Harvardlı uzmanlar bunama için gözden kaçan risk faktörlerini belirledi: Hepsi önlenebilir


Araştırmacılar, bunama, felç ve yaşlılık depresyonu üzerine yapılan 37 çalışmayı mercek altına aldı. Bulgular, bu üç hastalıktan en az ikisinin, değiştirilebilir ömür stili faktörleriyle yakından bağlı olduğunu gösterdi.
Diyabet, yüksek kolesterol, obezite, alkol kullanımı, işitme kaybı, uyku düzensizlikleri üzere besbelli sıhhat meselelerinin yanı sıra; ömürden doyum alma, toplumsal etkileşim, ağrıya hassaslık ve işitme kalitesi üzere daha az fark edilen ögeler da risk faktörleri ortasında yer aldı.
Yüksek tansiyon, yetersiz beslenme ve fizikî hareketsizlik ise bu üç rahatsızlığın ortak tabanda buluştuğu temel riskler olarak belirlendi. Araştırmaya nazaran, yüksek tansiyonun beyin damarlarına ziyan vererek hem bunama hem felç hem de depresyon riskini artırabileceği vurgulandı.

“HASTALIKLAR BİRBİRİYLE BAĞLANTILI”
Çalışmanın başyazarı ve Harvard bağlı Brain Deva Labs’de doktora sonrası araştırmacı olan Dr. Jasper Senff, “Demans, felç ve yaşlılık depresyonu birbirine bağlı ve iç içe geçmiş hastalıklardır. Biri görüldüğünde, oburlarının ortaya çıkma mümkünlüğü da artar” dedi. Senff, ortak risk faktörlerine odaklanarak bu hastalıkların önlenebileceğini ve böylelikle toplumda yaşa bağlı beyin rahatsızlıklarının yükünün azaltılabileceğini belirtti.
Araştırmanın sonuçları bu ay Journal of Neurology, Neurosurgery & Psychiatry mecmuasında yayımlandı.
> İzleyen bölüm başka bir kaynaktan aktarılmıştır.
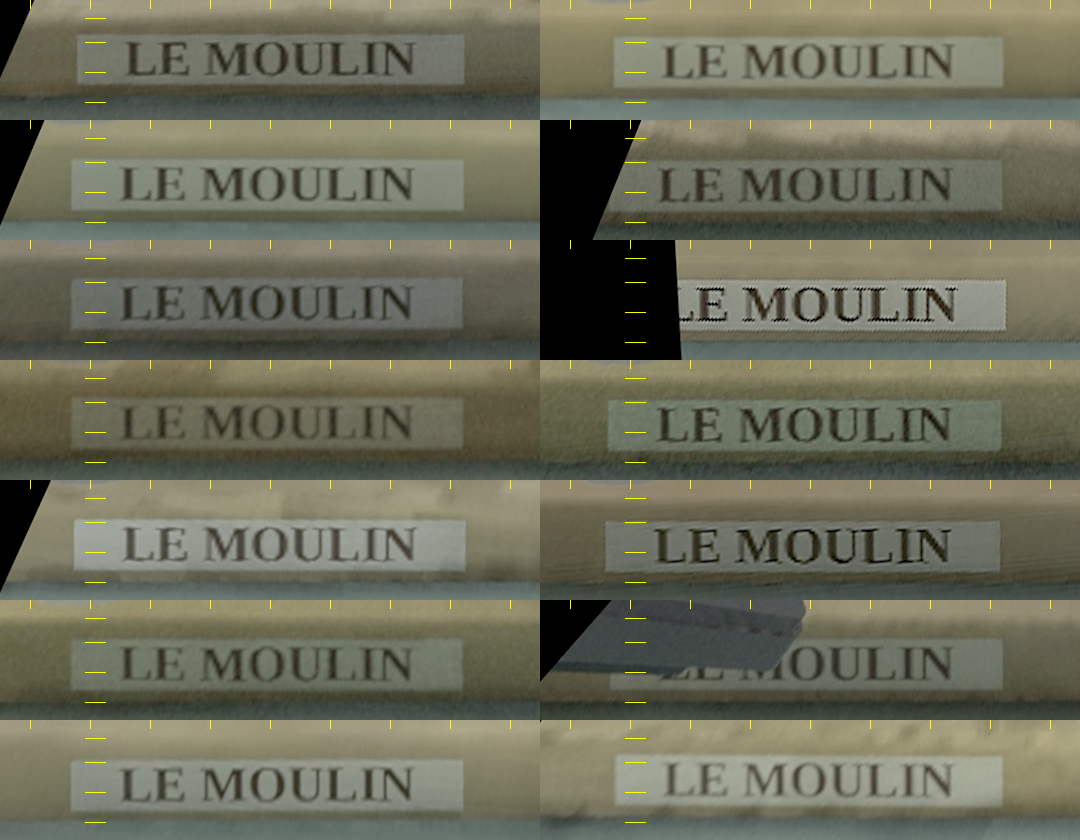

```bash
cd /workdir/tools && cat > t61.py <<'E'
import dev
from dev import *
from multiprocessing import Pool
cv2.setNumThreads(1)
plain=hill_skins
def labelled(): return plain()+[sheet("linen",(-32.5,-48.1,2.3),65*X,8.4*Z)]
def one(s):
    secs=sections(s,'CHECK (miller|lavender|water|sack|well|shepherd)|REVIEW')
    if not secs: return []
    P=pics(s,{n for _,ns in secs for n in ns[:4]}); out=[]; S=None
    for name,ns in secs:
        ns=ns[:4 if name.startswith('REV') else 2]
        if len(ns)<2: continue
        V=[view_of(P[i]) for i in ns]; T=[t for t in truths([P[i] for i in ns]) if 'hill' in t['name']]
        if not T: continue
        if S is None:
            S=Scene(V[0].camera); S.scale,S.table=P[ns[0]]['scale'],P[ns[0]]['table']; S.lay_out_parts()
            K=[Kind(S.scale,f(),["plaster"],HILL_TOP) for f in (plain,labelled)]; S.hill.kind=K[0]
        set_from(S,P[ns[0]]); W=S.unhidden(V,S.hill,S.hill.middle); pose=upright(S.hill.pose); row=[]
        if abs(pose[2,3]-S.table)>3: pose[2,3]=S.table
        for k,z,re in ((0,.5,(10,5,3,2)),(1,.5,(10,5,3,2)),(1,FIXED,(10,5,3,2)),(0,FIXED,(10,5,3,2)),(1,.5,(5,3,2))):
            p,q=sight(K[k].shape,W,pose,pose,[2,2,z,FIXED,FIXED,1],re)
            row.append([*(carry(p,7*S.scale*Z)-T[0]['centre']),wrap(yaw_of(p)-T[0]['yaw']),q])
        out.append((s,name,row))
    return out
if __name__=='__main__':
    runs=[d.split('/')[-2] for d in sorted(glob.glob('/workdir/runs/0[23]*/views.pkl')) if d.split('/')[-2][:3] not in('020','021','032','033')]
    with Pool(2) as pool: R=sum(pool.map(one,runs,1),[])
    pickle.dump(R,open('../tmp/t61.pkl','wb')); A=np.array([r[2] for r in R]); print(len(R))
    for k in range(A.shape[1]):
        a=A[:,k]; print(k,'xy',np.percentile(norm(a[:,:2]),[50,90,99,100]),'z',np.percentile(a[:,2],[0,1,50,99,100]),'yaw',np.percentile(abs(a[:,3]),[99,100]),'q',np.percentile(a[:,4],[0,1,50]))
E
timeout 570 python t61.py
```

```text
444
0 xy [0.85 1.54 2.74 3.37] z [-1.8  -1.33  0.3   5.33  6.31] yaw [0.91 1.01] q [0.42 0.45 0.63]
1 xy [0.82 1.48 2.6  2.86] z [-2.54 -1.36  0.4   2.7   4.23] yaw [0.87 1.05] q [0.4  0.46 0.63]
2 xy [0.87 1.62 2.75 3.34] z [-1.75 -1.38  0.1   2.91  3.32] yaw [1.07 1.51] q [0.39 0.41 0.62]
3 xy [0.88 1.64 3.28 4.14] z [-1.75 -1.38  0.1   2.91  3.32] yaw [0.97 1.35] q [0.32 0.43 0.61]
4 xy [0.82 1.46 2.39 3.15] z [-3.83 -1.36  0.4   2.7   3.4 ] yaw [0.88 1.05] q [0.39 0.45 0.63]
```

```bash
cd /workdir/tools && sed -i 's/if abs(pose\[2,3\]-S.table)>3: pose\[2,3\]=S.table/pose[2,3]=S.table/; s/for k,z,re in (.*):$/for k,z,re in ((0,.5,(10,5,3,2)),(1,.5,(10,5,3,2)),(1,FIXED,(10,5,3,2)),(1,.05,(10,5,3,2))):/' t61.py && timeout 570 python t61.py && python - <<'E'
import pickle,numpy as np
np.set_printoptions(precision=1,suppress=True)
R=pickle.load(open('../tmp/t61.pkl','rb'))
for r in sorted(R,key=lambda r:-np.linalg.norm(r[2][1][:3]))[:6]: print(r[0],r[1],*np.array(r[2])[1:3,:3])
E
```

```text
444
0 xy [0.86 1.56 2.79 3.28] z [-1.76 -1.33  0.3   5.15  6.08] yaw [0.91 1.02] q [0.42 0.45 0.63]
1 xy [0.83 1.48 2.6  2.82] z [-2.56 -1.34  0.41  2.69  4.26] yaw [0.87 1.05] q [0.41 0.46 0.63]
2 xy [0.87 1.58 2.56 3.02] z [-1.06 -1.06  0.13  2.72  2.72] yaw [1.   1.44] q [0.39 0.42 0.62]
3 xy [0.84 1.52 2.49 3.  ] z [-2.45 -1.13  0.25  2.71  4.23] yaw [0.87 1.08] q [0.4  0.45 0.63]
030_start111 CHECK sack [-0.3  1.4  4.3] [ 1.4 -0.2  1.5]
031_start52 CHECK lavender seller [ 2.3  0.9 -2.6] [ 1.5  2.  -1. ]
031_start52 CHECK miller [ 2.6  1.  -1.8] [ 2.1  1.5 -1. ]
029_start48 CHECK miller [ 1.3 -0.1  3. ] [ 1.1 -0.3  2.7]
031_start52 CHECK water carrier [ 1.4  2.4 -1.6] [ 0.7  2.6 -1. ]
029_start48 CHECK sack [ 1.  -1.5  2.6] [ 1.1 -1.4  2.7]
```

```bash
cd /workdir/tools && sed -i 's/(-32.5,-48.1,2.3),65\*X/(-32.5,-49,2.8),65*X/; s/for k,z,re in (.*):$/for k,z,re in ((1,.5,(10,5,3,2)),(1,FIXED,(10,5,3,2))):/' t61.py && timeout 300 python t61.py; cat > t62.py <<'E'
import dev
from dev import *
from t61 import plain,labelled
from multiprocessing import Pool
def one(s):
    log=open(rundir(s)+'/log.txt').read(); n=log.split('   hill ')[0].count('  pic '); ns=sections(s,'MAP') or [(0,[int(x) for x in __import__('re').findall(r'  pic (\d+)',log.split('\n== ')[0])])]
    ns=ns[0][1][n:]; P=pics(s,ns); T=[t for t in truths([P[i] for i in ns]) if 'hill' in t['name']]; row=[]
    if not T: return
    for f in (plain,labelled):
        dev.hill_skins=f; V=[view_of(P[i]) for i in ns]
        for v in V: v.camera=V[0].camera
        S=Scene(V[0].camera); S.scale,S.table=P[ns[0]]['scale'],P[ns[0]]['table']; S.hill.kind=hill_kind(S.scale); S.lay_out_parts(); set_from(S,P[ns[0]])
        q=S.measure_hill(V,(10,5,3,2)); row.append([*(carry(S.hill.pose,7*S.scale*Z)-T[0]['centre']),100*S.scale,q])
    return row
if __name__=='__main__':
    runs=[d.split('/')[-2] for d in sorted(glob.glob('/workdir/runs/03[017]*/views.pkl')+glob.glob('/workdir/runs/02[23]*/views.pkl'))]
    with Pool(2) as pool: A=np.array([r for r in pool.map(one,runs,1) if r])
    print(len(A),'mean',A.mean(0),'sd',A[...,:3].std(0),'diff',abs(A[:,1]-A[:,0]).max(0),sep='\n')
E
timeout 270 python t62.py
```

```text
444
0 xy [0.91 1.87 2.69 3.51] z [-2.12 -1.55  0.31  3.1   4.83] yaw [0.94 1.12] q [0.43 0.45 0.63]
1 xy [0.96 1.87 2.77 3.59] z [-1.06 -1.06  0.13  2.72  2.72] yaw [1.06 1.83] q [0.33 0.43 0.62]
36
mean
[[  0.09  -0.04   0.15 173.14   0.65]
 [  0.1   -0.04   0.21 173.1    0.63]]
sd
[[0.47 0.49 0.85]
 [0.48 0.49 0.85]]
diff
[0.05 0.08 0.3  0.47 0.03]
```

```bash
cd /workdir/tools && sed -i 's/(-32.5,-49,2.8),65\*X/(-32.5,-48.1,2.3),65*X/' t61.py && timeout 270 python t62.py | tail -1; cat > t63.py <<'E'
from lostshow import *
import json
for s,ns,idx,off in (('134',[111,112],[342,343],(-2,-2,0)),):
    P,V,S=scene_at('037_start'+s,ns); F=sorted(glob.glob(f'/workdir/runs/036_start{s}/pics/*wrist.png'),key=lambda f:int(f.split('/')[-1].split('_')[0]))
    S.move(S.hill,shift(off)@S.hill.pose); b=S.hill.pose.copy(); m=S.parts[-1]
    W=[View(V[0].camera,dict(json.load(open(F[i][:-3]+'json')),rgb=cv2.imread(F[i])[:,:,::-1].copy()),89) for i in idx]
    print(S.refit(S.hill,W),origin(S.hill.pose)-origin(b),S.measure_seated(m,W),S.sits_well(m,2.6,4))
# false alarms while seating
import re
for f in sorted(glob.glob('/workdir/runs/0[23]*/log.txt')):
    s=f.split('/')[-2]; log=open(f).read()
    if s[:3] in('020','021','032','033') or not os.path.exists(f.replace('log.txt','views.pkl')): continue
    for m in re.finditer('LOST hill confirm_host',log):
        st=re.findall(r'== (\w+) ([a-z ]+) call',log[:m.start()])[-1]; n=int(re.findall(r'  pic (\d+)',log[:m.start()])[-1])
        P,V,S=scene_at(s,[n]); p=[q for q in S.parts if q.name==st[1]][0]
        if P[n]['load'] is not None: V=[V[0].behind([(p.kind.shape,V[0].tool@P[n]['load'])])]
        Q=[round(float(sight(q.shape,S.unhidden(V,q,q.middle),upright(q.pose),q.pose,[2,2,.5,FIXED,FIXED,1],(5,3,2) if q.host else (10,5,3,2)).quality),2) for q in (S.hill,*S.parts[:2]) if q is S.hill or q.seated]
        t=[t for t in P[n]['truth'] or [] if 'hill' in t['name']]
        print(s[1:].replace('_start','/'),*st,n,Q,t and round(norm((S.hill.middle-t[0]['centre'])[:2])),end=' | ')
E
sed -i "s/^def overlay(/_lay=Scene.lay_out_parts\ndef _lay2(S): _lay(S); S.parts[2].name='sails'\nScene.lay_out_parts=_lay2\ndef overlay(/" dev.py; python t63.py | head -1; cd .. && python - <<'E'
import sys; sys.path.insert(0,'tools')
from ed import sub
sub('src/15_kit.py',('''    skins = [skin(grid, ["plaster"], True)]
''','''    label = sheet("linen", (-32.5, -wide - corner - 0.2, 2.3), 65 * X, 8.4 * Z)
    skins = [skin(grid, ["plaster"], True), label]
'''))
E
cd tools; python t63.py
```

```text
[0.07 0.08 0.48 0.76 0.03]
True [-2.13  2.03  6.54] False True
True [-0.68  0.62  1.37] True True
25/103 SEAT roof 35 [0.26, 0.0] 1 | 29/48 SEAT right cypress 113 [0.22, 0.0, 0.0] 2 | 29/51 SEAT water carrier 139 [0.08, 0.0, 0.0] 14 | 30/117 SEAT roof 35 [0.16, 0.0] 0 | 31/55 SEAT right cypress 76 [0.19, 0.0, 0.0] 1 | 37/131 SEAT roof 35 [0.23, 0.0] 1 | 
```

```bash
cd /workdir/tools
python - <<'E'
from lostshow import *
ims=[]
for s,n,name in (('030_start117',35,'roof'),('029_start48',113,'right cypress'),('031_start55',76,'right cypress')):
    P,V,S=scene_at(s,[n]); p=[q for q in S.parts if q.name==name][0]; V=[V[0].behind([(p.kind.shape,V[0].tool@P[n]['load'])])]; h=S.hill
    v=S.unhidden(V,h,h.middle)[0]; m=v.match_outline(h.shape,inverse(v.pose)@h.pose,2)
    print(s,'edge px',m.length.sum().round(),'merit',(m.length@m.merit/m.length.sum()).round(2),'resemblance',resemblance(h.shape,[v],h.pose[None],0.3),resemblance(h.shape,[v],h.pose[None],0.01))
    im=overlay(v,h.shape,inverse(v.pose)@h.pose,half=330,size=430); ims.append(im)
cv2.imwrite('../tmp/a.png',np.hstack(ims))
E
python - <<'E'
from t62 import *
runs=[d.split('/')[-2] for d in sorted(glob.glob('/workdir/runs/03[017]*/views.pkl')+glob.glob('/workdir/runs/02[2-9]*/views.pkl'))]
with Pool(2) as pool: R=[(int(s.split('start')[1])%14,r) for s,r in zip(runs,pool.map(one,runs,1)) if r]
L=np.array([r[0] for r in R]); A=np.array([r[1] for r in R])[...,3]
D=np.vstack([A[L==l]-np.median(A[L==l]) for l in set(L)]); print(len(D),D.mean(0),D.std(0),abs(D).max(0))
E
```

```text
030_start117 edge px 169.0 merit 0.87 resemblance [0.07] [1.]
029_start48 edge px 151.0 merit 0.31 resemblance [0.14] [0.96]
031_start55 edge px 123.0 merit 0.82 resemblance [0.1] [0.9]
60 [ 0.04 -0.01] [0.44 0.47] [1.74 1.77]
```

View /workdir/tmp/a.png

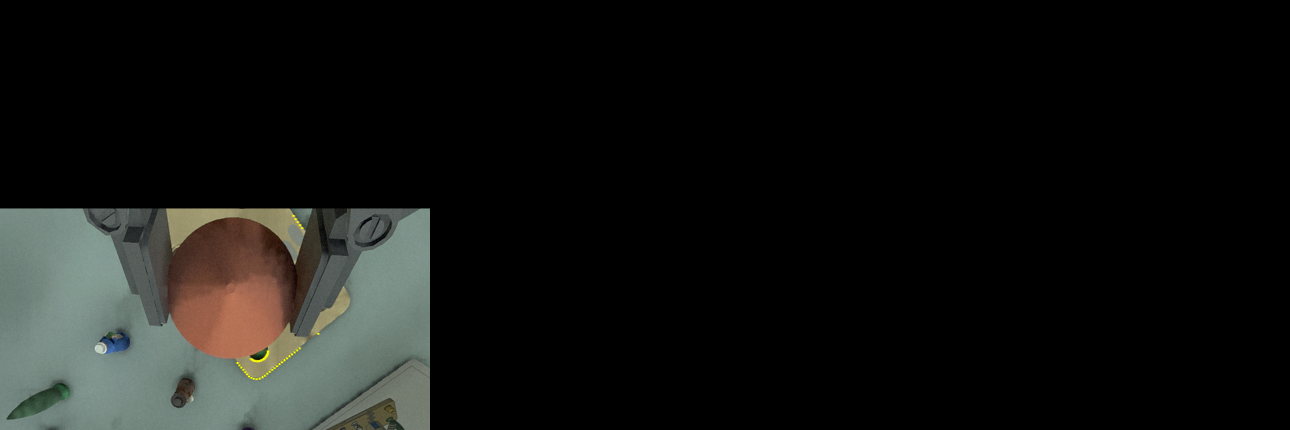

Analiz edilen 37 çalışmadan 36’sı felç, 16’sı bunama ve 2’si yaşlılık depresyonu üzerineydi. Elde edilen bilgilere nazaran, en az iki hastalıkla irtibatlı bulunan 17 değiştirilebilir risk faktörü şu biçimde sıralandı:
Kan basıncı, böbrek hastalığı, kan şekeri, kolesterol, alkol kullanımı, beslenme, işitme kaybı, kronik ağrı, fizikî aktivite seviyesi, ömür emeli, uyku nizamı, sigara kullanımı, toplumsal etkileşim ve gerilim.
Araştırmada, bilhassa yüksek tansiyon ve önemli böbrek hastalıklarının bu üç rahatsızlık üzerinde en büyük tesire sahip olduğu belirlendi. Uzmanlara nazaran, yüksek tansiyon hem damar yapısını bozarak felce ve bunamaya taban hazırlıyor, hem de beyindeki inflamasyonu artırarak depresyon riskini yükseltiyor.
Böbrek hastalıklarının ise ziyanlı toksinlerin bedende birikmesine neden olarak hem damar sıhhatini hem de beyin hücrelerini olumsuz etkileyebileceği belirtildi.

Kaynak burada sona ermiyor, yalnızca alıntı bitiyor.